Edgar et Louise Coulon. Une nouvelle génération chez Roger Coulon.
Edgar et Louise Coulon. Une nouvelle génération chez Roger Coulon. Roger Coulon

Cette génération, c’est celle de la fille et du fils d’Isabelle et Éric Coulon, Edgar et Louise. Pour Edgar Coulon, il s’agit surtout d’une continuité, comme une suite logique liée à une enfance bercée d’amour et de bons petits plats : « Avant d’aimer le vin, on aimait la cuisine, car on cuisinait beaucoup à la maison. Nous avons toujours vécu ici et on a été rythmés en fonction des saisons de la campagne viticole » se souvient-il. En précisant : « on a toujours eu le choix ».

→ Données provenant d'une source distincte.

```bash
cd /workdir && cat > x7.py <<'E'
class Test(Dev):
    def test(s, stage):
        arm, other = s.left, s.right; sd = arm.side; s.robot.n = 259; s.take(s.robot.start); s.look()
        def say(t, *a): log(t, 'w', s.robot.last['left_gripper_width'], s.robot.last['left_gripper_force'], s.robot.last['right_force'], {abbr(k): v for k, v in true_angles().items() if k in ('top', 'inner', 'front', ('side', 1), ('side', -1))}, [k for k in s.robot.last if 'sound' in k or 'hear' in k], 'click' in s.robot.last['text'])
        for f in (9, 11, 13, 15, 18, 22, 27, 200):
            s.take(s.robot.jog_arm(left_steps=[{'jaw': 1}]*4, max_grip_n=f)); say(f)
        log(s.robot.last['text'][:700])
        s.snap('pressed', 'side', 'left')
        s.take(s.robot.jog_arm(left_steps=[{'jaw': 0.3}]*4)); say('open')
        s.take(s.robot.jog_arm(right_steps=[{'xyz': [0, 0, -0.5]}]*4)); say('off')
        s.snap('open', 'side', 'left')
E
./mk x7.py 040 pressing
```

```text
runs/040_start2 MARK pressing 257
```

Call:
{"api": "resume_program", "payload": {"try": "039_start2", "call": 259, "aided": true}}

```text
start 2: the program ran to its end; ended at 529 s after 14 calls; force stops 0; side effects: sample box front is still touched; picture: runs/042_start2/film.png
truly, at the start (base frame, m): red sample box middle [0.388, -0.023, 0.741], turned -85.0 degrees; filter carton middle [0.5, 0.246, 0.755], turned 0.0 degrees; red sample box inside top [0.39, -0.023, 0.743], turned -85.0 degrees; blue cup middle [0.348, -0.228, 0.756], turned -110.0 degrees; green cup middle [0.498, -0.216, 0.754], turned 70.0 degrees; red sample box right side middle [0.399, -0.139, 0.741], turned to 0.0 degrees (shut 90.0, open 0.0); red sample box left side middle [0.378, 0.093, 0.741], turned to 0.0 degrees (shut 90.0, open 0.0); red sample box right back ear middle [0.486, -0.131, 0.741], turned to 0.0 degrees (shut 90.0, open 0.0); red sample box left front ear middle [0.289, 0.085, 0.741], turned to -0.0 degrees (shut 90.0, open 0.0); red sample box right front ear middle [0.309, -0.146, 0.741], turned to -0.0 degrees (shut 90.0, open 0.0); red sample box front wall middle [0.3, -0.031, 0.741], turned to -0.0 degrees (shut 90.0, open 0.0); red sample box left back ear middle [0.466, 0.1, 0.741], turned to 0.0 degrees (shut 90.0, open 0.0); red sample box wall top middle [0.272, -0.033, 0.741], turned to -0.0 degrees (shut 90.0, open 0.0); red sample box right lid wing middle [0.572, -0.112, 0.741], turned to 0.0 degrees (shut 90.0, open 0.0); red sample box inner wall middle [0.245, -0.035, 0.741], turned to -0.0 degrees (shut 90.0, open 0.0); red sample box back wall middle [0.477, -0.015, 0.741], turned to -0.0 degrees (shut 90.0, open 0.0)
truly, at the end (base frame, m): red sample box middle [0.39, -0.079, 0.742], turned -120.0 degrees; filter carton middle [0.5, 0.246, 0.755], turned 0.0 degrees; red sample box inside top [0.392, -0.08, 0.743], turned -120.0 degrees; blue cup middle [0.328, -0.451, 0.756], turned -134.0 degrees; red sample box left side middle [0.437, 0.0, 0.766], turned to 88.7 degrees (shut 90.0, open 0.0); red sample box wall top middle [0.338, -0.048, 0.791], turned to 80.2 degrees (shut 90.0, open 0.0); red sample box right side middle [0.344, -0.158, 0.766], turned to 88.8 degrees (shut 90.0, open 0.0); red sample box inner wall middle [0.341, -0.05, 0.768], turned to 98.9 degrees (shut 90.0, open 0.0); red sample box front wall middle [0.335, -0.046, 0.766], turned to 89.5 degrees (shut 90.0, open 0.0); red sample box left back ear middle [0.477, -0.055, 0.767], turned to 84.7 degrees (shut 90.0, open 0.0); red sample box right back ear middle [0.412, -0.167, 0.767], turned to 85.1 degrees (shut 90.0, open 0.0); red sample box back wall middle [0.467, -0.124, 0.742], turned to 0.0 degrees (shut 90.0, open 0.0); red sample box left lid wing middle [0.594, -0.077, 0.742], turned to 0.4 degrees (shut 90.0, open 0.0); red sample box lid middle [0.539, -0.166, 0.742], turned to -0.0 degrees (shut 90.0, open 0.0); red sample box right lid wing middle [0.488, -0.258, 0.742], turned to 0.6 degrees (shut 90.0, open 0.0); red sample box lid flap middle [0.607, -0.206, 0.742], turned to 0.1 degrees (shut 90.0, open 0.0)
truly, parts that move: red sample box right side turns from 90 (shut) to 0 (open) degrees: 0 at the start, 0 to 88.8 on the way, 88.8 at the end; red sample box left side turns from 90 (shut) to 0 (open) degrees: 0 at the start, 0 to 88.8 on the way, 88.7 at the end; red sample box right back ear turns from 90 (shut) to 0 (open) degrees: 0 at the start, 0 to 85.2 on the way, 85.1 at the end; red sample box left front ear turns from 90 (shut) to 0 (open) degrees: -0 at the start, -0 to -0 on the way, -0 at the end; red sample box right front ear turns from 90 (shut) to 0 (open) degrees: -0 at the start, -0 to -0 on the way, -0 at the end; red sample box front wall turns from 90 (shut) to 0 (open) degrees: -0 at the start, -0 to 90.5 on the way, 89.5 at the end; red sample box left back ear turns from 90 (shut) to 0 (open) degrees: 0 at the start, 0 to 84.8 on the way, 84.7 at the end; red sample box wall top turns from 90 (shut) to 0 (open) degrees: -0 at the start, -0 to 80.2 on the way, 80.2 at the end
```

Roger Coulon en quelques chiffres

 

  • 9e génération de vigerons
  • 11 hectares
  • 115 parcelles, terroirs dans les premiers et grands crus de la Montagne de Reims
  • Environ 80 000 bouteilles en fonction des années
  • Une dizaine de cuvées
  • 40 ans, c’est l’âge moyen des vignes avec encépagement à dominante pinot meunier (mais également pinot noir et chardonnay
  • 2019 : la conversion en bio

Nature et transmission

Désormais jeunes adultes, leurs positions comptent au sein des décisions familiales : « des décisions collégiales », précise Louise Coulon. Ce regard neuf associé à une expérience acquise ailleurs permet d’apporter une différence, même si la culture familiale n’est jamais très loin : « On partage des tâches, on échange, on dialogue, on est très souvent d’accord, et on arrive à facilement s’entendre ». Éric Coulon, quant à lui, se réjouit « jeunes, ils ont découvert qu’ils aimaient notre travail, désormais, ils apportent leur évolution tout en respectant l’histoire du domaine, c’est une phase magnifique ». Isabelle Coulon le souligne, « transmettre, c’est une vraie opportunité quand les successeurs s’engagent pleinement ». Une succession qui ravit, notamment pour Éric Coulon qui avait, lui, dû reprendre l’exploitation au décès de son père en 1982. « La force de mon handicap est d’avoir perdu mon père, c’est que je me suis construit plus vite ». Pour Louise et Edgar Coulon, évolution ne signifie pas révolution : cette transmission du domaine est surtout incarnée par ce lien fort qui les unit à leurs parents. Des parents qui leur ont insufflé le goût de la nature.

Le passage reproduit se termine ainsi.